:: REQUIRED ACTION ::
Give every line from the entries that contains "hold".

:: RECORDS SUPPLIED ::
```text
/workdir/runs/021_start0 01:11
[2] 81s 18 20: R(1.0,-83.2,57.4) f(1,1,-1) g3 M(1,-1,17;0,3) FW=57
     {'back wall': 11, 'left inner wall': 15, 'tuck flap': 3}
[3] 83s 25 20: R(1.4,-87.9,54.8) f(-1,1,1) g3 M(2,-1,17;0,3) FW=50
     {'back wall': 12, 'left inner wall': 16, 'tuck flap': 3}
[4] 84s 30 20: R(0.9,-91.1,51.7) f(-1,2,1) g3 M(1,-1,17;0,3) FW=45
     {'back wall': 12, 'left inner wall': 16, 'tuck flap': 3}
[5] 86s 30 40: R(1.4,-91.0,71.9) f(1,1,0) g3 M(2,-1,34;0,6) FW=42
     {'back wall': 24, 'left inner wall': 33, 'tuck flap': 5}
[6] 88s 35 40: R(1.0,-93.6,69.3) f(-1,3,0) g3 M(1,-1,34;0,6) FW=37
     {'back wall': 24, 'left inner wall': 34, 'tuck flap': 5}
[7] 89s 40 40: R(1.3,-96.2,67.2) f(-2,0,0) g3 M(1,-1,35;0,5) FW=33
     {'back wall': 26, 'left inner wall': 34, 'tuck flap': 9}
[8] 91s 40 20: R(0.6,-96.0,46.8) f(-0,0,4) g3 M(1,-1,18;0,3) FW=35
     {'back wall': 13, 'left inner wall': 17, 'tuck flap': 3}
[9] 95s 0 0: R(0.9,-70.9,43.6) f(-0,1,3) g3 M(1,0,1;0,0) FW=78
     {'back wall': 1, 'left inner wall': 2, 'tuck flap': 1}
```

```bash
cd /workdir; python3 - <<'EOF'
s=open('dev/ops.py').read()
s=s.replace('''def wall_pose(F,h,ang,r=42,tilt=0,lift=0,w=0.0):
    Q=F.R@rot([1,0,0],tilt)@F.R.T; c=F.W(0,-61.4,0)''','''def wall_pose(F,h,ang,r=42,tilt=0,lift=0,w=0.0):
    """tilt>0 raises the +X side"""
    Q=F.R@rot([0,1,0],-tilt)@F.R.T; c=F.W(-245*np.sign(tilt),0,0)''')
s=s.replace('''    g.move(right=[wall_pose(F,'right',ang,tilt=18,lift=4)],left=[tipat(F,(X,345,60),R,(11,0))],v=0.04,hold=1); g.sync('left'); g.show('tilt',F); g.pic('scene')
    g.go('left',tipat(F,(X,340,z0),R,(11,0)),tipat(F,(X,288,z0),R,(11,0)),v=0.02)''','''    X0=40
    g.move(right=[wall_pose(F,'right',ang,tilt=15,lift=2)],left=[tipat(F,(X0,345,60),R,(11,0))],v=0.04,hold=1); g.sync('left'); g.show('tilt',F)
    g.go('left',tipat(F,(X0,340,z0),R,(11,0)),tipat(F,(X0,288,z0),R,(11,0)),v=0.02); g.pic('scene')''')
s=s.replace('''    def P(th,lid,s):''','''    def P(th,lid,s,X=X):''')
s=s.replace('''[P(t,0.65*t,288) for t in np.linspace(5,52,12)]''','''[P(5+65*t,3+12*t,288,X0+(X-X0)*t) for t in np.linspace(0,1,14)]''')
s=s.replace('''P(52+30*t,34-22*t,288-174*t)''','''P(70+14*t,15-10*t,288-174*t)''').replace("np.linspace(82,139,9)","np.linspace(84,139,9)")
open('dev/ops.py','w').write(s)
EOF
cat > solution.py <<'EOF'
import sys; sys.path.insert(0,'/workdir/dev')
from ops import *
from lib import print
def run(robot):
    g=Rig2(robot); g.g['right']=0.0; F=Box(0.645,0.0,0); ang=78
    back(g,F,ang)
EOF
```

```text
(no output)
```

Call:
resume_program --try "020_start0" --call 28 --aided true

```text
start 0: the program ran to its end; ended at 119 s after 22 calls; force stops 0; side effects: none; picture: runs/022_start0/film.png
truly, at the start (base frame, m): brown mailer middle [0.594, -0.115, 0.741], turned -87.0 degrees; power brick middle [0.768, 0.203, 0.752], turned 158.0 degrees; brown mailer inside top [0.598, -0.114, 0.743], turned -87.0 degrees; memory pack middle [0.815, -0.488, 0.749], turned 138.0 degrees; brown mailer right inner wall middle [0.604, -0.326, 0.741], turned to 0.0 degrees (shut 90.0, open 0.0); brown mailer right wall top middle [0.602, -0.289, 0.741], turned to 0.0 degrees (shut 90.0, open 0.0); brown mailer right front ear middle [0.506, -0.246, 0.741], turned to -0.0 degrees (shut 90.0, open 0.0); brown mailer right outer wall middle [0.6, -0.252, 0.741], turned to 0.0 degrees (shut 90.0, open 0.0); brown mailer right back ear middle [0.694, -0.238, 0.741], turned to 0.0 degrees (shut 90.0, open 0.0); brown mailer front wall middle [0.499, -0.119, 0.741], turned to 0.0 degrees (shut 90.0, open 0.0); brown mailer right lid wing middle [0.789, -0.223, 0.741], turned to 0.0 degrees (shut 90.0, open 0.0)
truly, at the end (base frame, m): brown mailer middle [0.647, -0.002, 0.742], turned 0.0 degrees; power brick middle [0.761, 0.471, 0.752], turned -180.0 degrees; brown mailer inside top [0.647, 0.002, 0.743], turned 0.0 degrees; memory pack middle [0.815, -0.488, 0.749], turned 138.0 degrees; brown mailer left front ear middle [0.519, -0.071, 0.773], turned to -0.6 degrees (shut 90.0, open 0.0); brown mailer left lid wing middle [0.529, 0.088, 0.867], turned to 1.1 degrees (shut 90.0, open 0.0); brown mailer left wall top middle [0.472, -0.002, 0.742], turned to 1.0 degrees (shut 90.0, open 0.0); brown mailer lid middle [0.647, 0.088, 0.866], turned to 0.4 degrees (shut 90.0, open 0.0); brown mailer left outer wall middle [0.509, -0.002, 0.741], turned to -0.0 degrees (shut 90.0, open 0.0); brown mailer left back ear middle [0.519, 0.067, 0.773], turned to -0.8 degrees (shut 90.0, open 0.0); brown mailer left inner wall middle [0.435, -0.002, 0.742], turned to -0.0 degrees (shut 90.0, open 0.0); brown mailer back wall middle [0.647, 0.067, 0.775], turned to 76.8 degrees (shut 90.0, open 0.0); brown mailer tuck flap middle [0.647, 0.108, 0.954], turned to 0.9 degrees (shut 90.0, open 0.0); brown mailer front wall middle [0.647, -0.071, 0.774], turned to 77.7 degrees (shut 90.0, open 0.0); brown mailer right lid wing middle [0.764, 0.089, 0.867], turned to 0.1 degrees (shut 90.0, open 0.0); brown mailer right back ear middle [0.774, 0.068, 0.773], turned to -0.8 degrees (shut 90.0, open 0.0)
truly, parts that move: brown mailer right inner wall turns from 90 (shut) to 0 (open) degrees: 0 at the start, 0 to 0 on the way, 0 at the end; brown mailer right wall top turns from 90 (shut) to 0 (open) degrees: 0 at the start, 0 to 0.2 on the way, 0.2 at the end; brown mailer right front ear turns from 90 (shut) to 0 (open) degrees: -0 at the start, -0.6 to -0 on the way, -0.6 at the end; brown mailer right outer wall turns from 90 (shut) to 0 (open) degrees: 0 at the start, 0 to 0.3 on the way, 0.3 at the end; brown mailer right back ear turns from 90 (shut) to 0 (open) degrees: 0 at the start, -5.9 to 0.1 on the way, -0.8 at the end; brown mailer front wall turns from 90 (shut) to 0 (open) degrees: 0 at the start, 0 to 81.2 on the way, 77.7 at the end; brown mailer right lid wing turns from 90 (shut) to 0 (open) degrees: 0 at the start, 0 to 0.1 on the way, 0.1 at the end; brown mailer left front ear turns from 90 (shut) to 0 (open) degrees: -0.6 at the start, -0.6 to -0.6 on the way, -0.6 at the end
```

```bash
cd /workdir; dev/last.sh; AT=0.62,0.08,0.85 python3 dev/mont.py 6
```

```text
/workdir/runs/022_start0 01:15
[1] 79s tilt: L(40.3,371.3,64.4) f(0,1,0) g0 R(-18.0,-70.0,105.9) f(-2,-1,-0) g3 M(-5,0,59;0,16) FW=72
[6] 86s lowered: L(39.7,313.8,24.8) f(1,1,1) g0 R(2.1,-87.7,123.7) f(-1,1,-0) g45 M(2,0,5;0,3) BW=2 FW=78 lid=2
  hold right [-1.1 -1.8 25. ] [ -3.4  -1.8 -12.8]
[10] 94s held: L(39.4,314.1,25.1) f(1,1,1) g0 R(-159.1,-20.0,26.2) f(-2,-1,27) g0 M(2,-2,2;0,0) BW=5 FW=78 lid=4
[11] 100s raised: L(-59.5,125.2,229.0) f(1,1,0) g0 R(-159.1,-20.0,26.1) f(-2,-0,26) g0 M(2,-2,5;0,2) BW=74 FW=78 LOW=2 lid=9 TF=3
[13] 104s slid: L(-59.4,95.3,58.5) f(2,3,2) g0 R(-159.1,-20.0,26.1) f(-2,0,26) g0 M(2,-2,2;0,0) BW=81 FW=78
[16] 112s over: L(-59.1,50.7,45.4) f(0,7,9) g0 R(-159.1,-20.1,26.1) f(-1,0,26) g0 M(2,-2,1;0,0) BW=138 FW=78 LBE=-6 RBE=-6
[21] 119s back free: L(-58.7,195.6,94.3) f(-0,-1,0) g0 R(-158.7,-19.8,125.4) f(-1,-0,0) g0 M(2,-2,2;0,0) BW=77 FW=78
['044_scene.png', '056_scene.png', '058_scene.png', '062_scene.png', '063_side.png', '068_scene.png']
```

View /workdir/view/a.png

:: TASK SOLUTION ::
s=s.replace('''    g.move(right=[wall_pose(F,'right',ang,tilt=18,lift=4)],left=[tipat(F,(X,345,60),R,(11,0))],v=0.04,hold=1); g.sync('left'); g.show('tilt',F); g.pic('scene')
    g.move(right=[wall_pose(F,'right',ang,tilt=15,lift=2)],left=[tipat(F,(X0,345,60),R,(11,0))],v=0.04,hold=1); g.sync('left'); g.show('tilt',F)
  hold right [-1.1 -1.8 25. ] [ -3.4  -1.8 -12.8]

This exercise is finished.